Beau bilan ! Ce texte constitue donc un énième coup de communication de la majorité, à la suite de la condamnation de l'un de nos collègues, Adrien Quatennens. Est-il souhaitable de légiférer consécutivement à un fait ayant déclenché une polémique ? En commission des lois, l'intégralité des groupes, même ceux qui appartiennent à la majorité, même la très modérée et sage Laurence Vichnievsky,…
Elle n'y était pas ! Pour le groupe Démocrate, c'est M. Balanant qui siégeait à la commission des lois !
…ont dénoncé l'opportunisme politique, condamnant le dévoiement législatif au service de l'émotion. Soyez attentifs, mes chers collègues, à légiférer pour la cause et non pas pour tenter de leurrer nos citoyens en leur faisant croire que vous seriez irréprochables. Personne ne vous croira !
Sur le fond, la présente proposition de loi vise à étendre la peine complémentaire obligatoire d'inéligibilité aux violences aggravées, c'est-à-dire aux violences commises, notamment, sur un mineur de 15 ans, sur une personne vulnérable ou sur le conjoint, ayant entraîné une ITT inférieure ou égale à huit jours. Elle complète donc une liste de délits déjà très longue et se borne à rendre obligatoire ce qui était facultatif.

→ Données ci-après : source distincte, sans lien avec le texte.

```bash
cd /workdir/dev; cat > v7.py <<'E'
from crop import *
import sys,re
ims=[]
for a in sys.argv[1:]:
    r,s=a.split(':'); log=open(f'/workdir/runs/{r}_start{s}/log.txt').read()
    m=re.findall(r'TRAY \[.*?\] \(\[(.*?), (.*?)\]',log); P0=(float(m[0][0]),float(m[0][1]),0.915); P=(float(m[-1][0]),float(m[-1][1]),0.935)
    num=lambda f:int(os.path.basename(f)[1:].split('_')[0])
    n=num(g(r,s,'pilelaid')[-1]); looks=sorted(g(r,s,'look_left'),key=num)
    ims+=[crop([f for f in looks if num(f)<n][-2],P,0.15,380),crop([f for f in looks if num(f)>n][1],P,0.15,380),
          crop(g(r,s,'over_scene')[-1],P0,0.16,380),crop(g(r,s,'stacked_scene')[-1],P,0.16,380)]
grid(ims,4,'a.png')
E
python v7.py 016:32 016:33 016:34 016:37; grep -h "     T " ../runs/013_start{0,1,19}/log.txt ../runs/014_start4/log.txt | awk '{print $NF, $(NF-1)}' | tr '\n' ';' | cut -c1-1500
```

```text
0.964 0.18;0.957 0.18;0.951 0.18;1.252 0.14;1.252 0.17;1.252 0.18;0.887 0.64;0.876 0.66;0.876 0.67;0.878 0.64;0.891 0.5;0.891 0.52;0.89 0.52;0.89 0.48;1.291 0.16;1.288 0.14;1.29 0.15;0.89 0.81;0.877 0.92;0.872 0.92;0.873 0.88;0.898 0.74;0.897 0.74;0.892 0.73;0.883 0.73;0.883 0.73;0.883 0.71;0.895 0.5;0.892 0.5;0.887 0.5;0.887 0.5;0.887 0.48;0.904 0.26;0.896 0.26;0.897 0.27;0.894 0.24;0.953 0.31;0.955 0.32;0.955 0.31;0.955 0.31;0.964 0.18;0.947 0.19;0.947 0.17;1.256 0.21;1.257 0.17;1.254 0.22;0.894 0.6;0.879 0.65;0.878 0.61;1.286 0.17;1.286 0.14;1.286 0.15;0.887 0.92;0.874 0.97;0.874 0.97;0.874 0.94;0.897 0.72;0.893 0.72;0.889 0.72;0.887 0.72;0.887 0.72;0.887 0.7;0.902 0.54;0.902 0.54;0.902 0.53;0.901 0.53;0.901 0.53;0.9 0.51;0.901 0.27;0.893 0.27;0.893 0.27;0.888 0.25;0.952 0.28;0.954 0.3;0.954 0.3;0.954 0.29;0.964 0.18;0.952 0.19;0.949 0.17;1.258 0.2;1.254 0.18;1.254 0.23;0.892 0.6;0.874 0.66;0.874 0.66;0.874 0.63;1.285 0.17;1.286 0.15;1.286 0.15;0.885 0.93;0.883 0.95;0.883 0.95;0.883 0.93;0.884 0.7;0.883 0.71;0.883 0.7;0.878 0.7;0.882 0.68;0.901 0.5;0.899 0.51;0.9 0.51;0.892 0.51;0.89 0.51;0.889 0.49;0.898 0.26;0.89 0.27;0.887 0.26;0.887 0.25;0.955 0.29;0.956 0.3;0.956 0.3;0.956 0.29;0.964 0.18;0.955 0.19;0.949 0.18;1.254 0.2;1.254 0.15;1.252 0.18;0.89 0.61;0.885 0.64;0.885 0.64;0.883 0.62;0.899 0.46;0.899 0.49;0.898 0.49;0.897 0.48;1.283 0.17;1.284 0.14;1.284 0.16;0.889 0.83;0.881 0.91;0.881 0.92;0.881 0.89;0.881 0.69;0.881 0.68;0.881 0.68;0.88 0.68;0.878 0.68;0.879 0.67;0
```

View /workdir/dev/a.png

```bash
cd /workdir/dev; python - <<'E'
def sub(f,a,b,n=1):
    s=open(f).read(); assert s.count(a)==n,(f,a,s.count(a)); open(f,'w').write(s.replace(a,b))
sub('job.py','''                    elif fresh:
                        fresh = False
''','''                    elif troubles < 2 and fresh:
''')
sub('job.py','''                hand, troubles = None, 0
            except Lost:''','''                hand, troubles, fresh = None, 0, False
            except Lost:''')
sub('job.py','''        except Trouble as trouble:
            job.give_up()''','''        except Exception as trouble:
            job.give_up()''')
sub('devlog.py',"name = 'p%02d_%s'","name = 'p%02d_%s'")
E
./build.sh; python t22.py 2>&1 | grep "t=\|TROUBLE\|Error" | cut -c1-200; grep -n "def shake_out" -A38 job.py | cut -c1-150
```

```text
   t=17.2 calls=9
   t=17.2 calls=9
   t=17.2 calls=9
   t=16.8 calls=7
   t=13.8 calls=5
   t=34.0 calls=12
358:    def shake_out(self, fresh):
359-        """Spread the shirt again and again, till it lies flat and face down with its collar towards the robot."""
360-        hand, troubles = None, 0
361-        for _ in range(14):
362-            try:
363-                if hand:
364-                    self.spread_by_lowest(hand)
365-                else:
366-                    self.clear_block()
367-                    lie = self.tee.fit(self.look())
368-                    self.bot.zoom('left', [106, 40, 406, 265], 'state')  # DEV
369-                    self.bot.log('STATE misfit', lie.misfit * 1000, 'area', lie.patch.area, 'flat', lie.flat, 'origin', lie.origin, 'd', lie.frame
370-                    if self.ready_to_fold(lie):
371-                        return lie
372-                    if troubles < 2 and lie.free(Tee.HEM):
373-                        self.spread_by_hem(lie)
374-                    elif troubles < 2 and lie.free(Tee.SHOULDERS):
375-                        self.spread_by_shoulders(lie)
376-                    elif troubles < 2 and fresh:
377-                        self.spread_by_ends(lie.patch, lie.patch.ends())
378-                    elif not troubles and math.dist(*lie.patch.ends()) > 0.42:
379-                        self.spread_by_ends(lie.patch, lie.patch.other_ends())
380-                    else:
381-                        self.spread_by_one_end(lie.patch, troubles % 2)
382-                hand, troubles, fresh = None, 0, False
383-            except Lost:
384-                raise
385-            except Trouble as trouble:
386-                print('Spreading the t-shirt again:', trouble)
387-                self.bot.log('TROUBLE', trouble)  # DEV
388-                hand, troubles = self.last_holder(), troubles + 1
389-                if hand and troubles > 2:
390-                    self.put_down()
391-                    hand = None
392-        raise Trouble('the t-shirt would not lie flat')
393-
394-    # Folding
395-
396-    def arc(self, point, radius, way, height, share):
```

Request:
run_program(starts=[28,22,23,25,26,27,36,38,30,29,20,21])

Je rappelle d'ailleurs que, dans l'affaire en question, le juge aurait pu prononcer l'inéligibilité de notre collègue et qu'en toute indépendance, il a estimé ne pas devoir le faire.
Vous qui utilisez les semaines dont l'ordre du jour est fixé par l'Assemblée nationale pour inscrire des initiatives transpartisanes, pourquoi ne pas avoir créé un groupe de travail à ce sujet qui aurait, j'en suis sûr, abouti à un texte commun ?
Pourquoi n'avez-vous pas engagé un vrai débat sur ce sujet ou sur d'autres causes, tout aussi légitimes ? Pourquoi, par exemple, ne pas avoir élargi la peine d'inéligibilité obligatoire aux délits de trafic, de cession et d'importation de stupéfiants ou au délit de consommation de stupéfiants aggravé par la qualité de l'auteur, notamment une personne dépositaire de l'autorité publique ou chargée d'une mission de service public ?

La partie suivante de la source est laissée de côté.